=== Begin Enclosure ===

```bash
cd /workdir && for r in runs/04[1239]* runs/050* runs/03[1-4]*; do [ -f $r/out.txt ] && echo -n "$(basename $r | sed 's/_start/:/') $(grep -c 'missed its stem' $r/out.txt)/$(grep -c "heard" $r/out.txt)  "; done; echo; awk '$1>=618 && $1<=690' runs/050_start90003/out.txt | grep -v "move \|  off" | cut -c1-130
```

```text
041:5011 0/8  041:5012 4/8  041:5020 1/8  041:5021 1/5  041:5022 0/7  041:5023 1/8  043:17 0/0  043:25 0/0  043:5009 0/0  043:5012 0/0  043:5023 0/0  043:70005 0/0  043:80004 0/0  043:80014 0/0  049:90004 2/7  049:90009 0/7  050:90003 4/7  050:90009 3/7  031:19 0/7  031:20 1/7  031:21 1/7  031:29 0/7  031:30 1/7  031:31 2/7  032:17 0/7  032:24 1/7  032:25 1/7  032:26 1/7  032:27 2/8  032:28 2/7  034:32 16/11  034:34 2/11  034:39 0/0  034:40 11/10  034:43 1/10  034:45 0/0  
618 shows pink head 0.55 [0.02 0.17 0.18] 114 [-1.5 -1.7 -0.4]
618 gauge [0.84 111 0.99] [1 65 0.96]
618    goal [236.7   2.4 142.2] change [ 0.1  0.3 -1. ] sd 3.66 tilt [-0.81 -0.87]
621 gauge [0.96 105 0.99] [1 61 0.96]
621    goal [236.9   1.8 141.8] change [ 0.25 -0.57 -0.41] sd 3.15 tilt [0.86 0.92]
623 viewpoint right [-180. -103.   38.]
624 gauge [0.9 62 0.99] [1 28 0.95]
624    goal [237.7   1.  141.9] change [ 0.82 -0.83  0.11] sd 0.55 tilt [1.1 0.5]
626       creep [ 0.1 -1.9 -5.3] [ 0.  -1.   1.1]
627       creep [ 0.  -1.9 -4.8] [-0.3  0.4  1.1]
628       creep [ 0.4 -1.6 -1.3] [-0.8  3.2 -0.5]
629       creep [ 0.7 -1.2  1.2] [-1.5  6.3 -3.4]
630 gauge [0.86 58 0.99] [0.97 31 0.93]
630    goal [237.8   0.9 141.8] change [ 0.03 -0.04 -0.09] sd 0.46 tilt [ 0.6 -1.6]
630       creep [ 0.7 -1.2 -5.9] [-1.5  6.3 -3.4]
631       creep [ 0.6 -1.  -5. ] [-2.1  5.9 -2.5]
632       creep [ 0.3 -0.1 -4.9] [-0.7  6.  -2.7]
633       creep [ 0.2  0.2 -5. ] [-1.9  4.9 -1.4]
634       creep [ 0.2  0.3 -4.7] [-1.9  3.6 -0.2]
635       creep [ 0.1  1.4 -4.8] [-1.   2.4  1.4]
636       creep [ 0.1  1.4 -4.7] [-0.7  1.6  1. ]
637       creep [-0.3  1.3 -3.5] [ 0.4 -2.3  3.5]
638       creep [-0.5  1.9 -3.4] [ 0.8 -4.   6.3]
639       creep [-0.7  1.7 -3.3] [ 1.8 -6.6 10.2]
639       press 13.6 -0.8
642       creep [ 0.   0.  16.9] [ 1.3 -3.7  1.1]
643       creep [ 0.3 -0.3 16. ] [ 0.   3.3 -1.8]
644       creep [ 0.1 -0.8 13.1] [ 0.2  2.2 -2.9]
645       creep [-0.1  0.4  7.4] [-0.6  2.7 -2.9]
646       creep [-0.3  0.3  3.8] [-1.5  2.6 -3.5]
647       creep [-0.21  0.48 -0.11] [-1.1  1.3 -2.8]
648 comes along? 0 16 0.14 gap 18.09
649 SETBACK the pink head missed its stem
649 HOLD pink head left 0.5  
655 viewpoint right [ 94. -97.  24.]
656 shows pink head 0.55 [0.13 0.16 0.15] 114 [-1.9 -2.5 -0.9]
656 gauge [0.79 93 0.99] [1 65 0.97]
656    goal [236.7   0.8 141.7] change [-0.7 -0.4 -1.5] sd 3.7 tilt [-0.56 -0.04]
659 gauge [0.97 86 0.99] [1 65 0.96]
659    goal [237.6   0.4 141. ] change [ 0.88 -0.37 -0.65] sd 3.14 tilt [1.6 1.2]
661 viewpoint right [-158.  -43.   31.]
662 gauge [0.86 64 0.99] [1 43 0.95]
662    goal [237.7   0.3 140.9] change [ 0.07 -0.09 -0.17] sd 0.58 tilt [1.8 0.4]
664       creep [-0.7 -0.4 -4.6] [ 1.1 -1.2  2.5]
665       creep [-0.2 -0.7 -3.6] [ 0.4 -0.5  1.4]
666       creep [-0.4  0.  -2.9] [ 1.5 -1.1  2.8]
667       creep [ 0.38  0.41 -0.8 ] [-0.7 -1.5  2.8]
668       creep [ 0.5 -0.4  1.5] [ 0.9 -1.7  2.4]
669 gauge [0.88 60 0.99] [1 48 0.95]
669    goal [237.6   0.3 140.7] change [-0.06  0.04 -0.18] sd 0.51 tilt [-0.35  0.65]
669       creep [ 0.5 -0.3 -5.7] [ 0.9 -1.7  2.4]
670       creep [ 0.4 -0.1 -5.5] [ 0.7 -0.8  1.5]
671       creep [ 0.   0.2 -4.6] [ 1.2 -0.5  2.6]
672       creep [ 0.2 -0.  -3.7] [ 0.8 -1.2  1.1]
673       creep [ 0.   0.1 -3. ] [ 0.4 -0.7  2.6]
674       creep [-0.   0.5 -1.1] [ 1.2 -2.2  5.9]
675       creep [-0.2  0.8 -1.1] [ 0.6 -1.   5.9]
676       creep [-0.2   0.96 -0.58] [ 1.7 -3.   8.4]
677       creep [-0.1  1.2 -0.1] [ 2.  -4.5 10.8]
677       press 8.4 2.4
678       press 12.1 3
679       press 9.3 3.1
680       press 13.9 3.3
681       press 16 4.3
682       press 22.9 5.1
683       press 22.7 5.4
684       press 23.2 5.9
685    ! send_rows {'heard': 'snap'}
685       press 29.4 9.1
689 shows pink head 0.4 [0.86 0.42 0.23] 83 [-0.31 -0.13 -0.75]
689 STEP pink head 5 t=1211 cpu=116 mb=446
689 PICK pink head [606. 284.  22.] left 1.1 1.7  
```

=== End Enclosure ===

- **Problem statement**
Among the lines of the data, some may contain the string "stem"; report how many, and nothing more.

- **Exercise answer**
2